AI agents are already starting to change how work gets done inside organisations. But AI isn’t magic: like any transformation project, you need structure. Now we’ve gathered some experience doing this in the real world, I think it’s time to boil it down to a catchy slogan.
That’s the three Cs of production AI: Context, Constraints, Control.
Context is the information an agent needs to do useful work. When humans make decisions, they draw on a vast pool of knowledge: the hastily-written ticket description, a paragraph buried in the company handbook, a conversation with the client in the pub. Agents somehow need to be given all this context too, but (so far) they lack the ability to structure and retrieve their own memories (and you’re far less likely to chat with one over a pint). Providing them with just the right information to make the right decision right now is context engineering, and that’ll be the big story of 2026.
Constraints are what the agent can do and (importantly) what it can’t. Agents need tools to interact with other systems, and just like human tools, they need to be well-designed, predictable and safe.

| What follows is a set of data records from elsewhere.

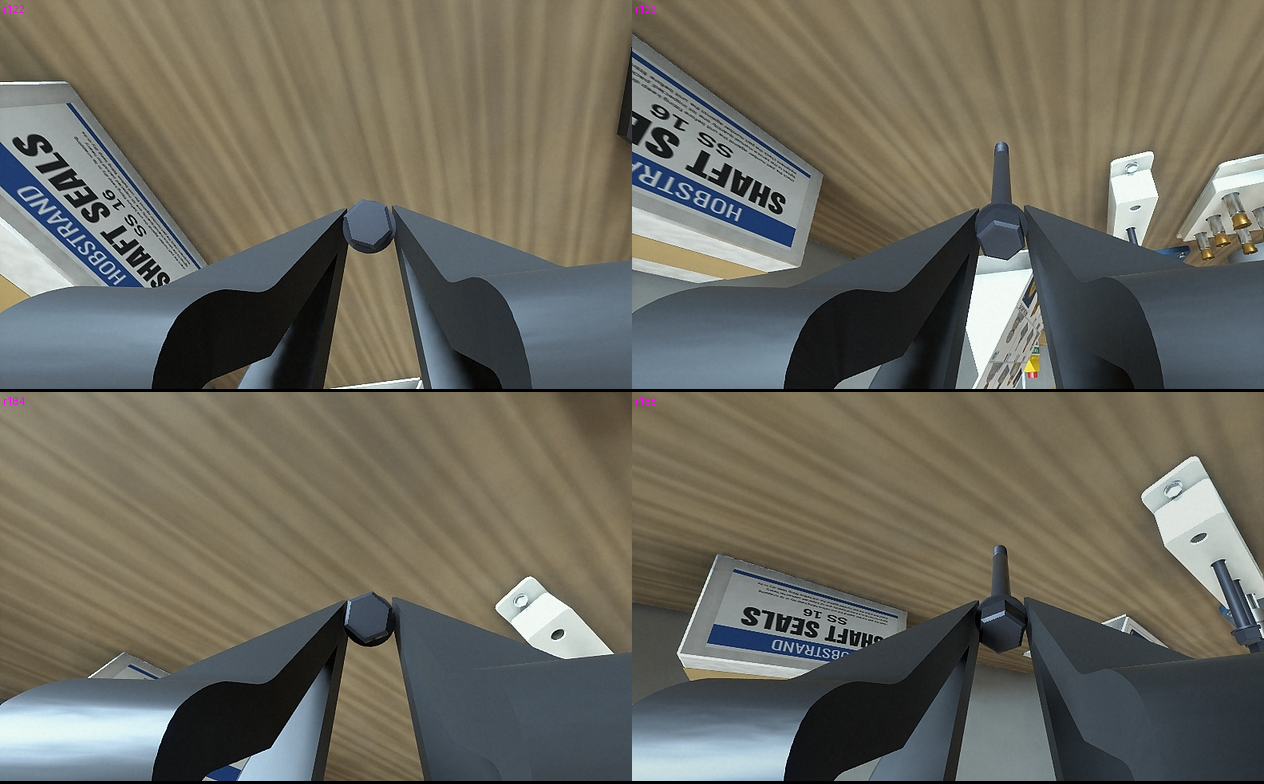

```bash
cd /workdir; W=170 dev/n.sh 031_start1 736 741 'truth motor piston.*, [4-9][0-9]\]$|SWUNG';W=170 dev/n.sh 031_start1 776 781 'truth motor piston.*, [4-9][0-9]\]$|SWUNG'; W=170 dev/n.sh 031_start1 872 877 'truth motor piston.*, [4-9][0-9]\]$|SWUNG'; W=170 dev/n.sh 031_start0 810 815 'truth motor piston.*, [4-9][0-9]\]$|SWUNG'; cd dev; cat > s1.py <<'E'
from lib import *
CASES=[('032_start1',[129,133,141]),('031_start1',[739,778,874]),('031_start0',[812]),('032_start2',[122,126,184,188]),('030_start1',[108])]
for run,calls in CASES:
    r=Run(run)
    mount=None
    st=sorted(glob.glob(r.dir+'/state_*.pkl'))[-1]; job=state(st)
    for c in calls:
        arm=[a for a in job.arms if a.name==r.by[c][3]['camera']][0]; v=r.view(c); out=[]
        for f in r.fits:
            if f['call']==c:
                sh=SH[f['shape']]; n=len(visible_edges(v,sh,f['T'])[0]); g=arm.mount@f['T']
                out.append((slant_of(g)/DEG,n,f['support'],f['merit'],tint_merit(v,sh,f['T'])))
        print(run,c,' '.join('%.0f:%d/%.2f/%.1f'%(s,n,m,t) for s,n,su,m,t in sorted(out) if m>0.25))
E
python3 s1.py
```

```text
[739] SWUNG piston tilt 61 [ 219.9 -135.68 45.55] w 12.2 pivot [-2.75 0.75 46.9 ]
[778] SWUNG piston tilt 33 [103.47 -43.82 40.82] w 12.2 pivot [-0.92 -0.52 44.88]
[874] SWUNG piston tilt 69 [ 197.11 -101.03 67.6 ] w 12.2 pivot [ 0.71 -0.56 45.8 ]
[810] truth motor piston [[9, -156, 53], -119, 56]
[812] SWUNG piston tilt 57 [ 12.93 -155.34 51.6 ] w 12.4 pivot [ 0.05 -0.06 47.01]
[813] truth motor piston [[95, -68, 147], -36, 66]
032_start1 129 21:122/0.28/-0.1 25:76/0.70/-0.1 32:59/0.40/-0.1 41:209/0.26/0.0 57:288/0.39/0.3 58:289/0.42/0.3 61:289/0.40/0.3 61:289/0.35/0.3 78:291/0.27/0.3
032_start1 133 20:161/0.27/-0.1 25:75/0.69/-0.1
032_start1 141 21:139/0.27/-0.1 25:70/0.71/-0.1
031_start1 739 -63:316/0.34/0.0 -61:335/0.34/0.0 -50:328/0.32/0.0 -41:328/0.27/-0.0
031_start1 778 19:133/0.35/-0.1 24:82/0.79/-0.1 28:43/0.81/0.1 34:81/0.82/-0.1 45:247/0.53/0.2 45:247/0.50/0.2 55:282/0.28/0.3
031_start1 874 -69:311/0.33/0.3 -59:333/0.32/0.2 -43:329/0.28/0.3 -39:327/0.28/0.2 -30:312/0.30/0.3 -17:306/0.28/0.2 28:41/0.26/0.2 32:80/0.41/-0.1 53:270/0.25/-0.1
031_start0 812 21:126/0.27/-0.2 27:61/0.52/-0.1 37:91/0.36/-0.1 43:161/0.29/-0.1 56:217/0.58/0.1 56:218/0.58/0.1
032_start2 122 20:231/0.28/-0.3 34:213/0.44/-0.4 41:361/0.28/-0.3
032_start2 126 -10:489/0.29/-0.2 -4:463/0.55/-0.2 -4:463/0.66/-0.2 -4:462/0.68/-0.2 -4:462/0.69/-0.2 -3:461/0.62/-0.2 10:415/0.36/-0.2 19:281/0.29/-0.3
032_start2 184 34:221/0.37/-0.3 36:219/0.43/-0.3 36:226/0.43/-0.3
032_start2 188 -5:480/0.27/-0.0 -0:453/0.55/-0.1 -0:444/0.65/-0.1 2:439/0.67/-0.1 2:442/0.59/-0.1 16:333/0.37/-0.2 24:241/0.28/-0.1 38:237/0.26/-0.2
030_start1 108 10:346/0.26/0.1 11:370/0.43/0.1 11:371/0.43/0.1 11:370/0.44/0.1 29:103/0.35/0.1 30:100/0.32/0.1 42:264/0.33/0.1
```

Control is what makes agentic systems manageable. Humans still need to be accountable, so they still need to be in the loop – whether that’s feedback and evaluation early in the project, or signoff and auditing of each action the agent takes.
These three principles apply in two directions. When we build AI systems for clients, they’re our design checklist. When we use AI to accelerate our engineering capabilities, they’re what keeps our codebase clean. The same guardrails work both ways.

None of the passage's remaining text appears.